I think most other critical software has a path to have eg security fixes
happen very fast in distros.

It's typically harder to update glibc than to update time zone data. This is partly a matter of size (glibc's files are an order of magnitude larger than tzdata's), and partly a matter of release engineering (changing tzdata has far fewer security and reliability implications than changing glibc does). We don't want to treat every minor daylight-saving rule change with the same urgency and thoroughness as we treat a serious security bug in glibc. And this is why most (perhaps all) GNU/Linux distributions have decoupled tzdata from glibc.

even for the minority users having just a dozen or so likely
TZ specs to choose from is a good improvement from having
to choose from a long list of TZs  or even choosing by clicking on a map,
as previously explained.

I doubt whether the improvement would be worth the hassle of implementing it. Even 'tzselect' wouldn't benefit much, and I expect that the fancier selectors would benefit even less as nowadays geoselection is often seamless.

Let me give an example to help put this in context. Currently 'tzselect' asks the user for continent and then country, and then it asks for which time zone in that country. A sample interaction is attached as the first attachment.

If there were an easy way tzselect could ask glibc "What country am I in?" from a shell script, tzselect could skip the first two questions asking for continent and country, and could simply ask the user to confirm the glibc setting. Although that would be a nicety, it's not a high-priority one: nobody has asked us for this nicety in two decades of tzselect use.

If in addition glibc locales had the extra information you're proposing, tzselect could also derive its third question from that extra information, presumably in a localized form rather than tzselect's English-only form (though if you look at the transcript you'll see that the "English-only" data is stylized and contains many proper names and abbreviations that should be reasonably useful to a non-English speaker). This could be nicer for the user, but it would be a pain to maintain and typically geoselection is good enough and is considerably easier to maintain as the geo data is locale-agnostic.

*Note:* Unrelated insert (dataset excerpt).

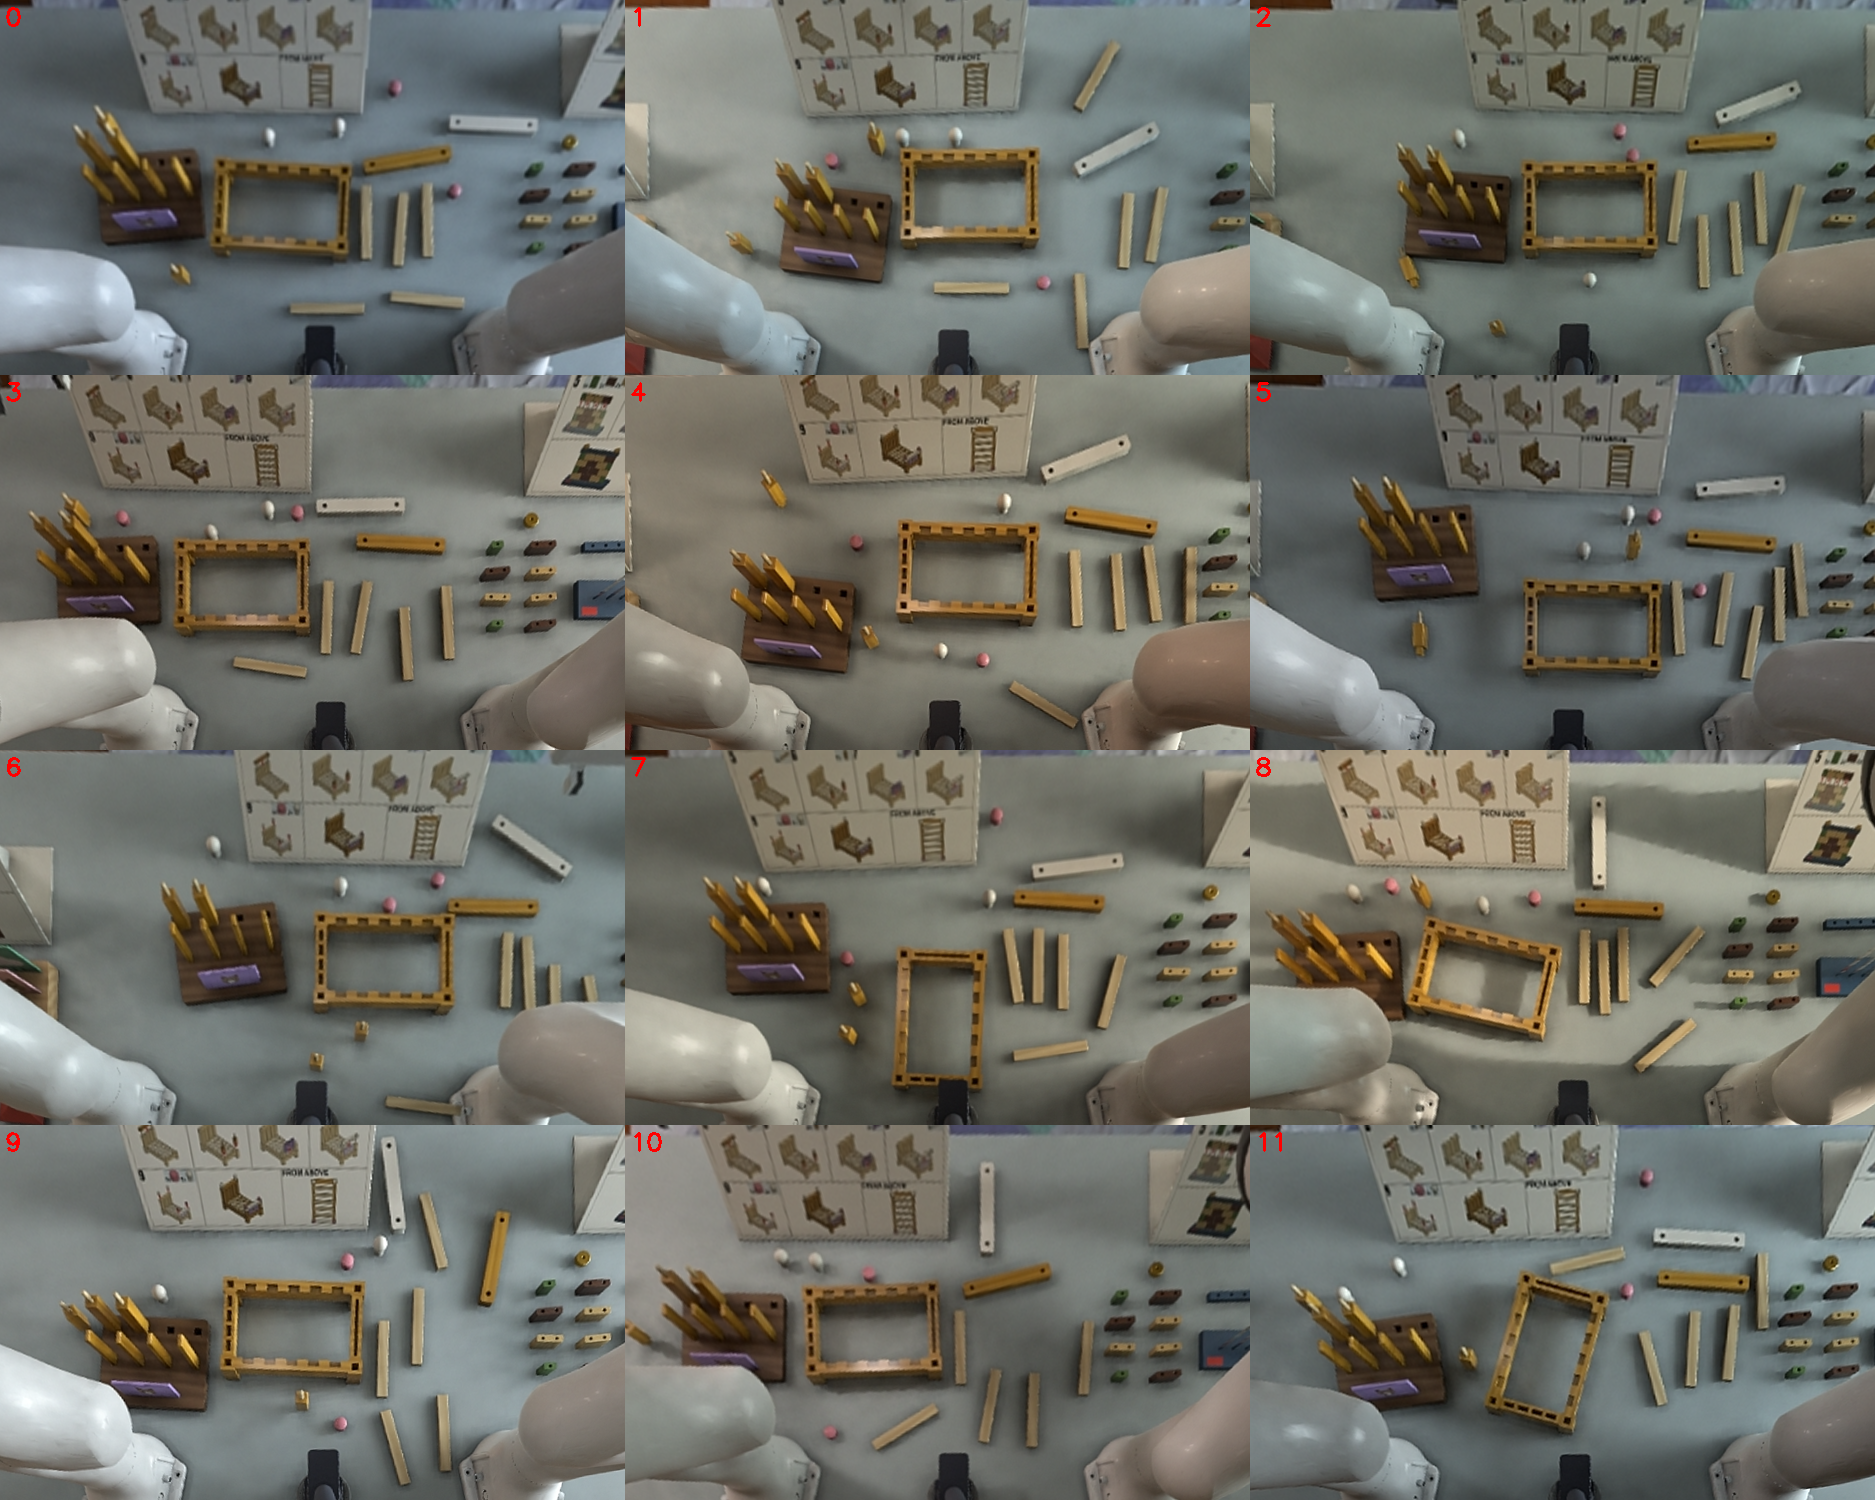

For a dumb example of geoselection as implemented in tzselect, see the second attachment. The more-commonly used selectors that can use geo information or graphical selection can do a much better job than tzselect does here, and these programs wouldn't benefit much from any extra information in glibc locales.

I'm not saying that the extra information would be useless, only that the few applications that might use it are so specialized that there are good software engineering reasons to put this information into some other package (CLDR, say) rather than into glibc.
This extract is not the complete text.